ELLE. Vous avez retiré des cours, que vous donnez dans l’antenne parisienne de la faculté californienne Ucla, les œuvres réalisées par des hommes accusés d’agression sexuelle comme Woody Allen, Luc Besson, Polanski, c’est un geste fort…
Iris Brey. Je le fais aussi par provocation, et je l’assume. En réalité, je n’efface pas leurs noms de l’histoire, je mets simplement en avant d’autres œuvres, des films réalisés par des femmes très peu enseignées à la fac. Je pratique une pédagogie féministe. Évidemment, j’explique ma démarche à mes étudiants. C’est finalement un choix éditorial qui est fait partout, tout le temps, dans les journaux, les festivals. Je veux remettre les femmes au cœur de notre histoire cinématographique, c’est tout.
ELLE. Comment expliquer que, avec #MeToo, si peu d’actrices françaises aient témoigné ?
Iris Brey. Elles sont moins politisées, elles ont peur de ne pas être entendues et ont aussi moins de pouvoir que les Américaines qui sont souvent productrices. Aux États-Unis, on a désormais sur les tournages des « coordinateurs d’intimité » qui les assistent pour les scènes de sexe. Tout cela permet de réfléchir aux dynamiques de pouvoir sur un plateau. Mais qui protège les actrices en France ? Pour l’instant, personne. Une mesure du Collectif 50/50 proposant la présence d’un référent pour la question du harcèlement sexuel a été reprise par le gouvernement, c’est une bonne chose. Mais on voit bien que certaines, comme Léa Seydoux, ont essayé de parler et n’y sont pas arrivées. Dans le cas d’ Adèle Haenel, beaucoup de facteurs ont joué : elle est politisée, entourée par une famille de cinéma. On en a peu parlé, mais c’est aussi une actrice ouvertement lesbienne et personne n’a pu l’accuser de faire sa lolita. Enfin, elle a plus de pouvoir aujourd’hui que son agresseur. Ce n’est pas le cas de toutes les comédiennes.
ELLE. Vous êtes intervenue sur Mediapart juste après son témoignage. Pensez-vous qu’il a contribué à faire bouger les lignes ?

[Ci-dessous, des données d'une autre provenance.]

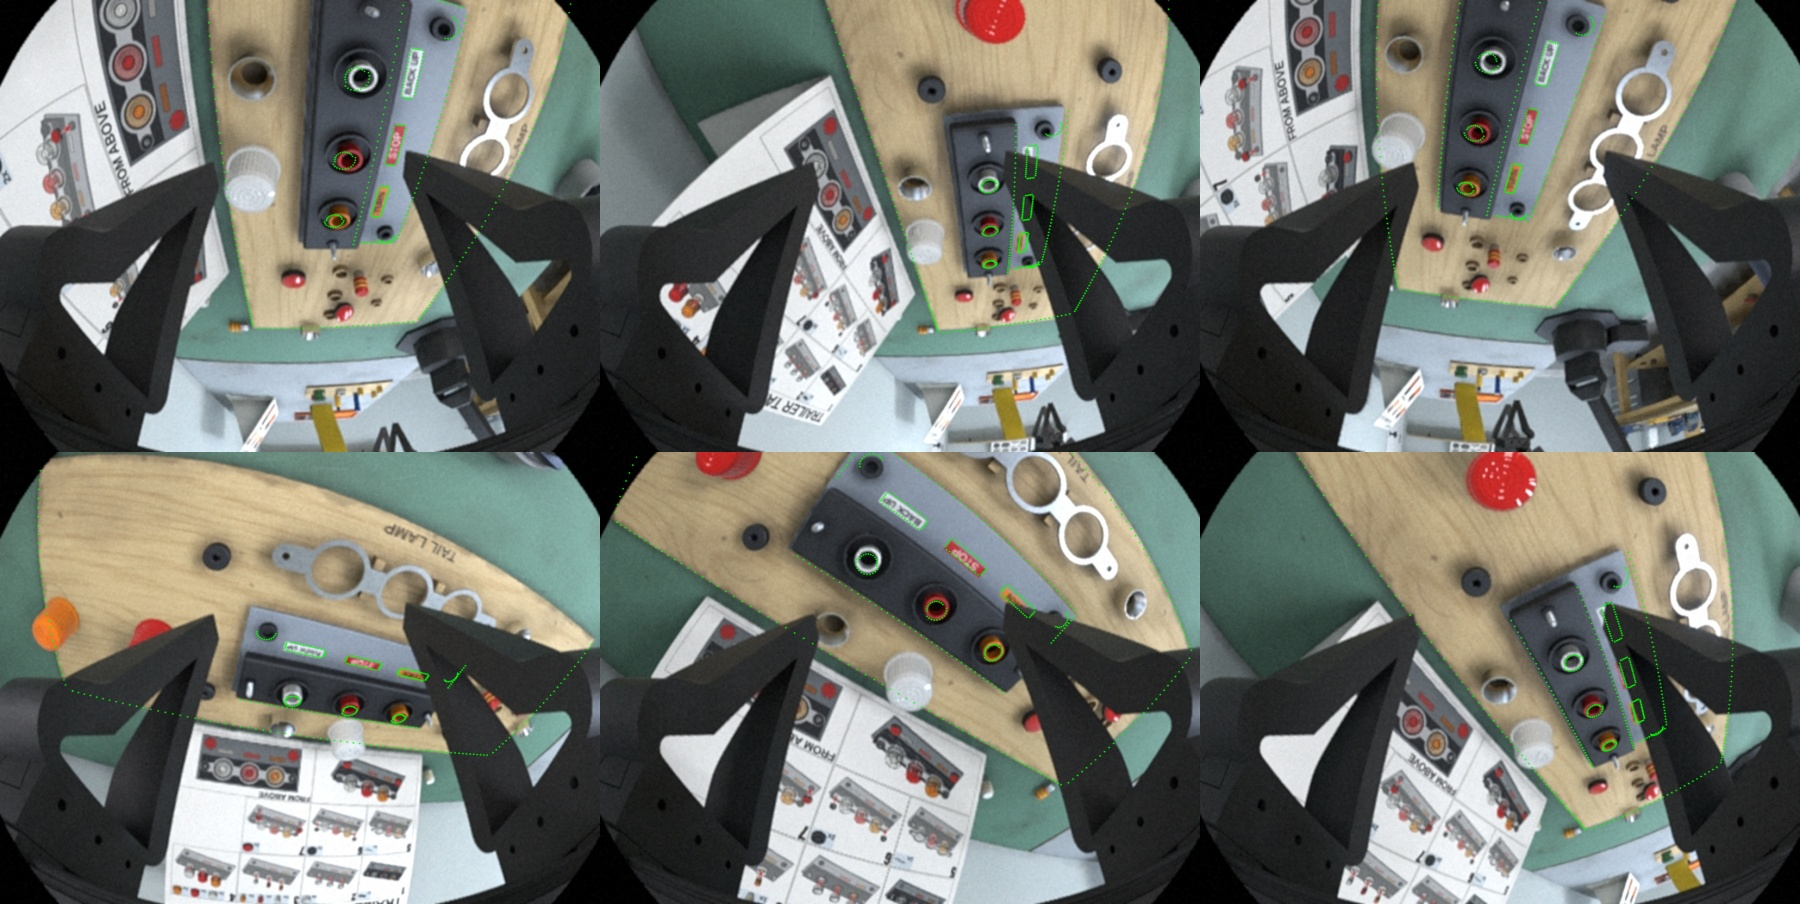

Iris Brey. Il aura permis une prise de conscience. Maintenant, j’attends de voir qui sera dans l’action. Ce sera intéressant de savoir comment les gens de l’industrie vont voter aux César. Sera-t-elle récompensée ? Les discours vont-ils être plus engagés ? J’attends de voir si les hommes vont enfin s’engager sur ces questions ce soir-là.
ELLE. Lors du Festival de Cannes 2018, quatre-vingt-deux femmes, dont vous, ont monté les marches pour demander plus de visibilité, au risque d’en faire seulement un geste de communication…
Iris Brey. Non, c’est très important, car on a créé une image. Nous sommes à un moment où nous en avons besoin ; nous manquons de représentation et il faut combler ce vide par des images réelles ou fictionnelles. Tous les hommes pourront ainsi partager l’expérience des femmes, nous partageons bien celle des hommes depuis plus de cent ans.
Cet article a été publié dans le magazine ELLE du 31 janvier 2020.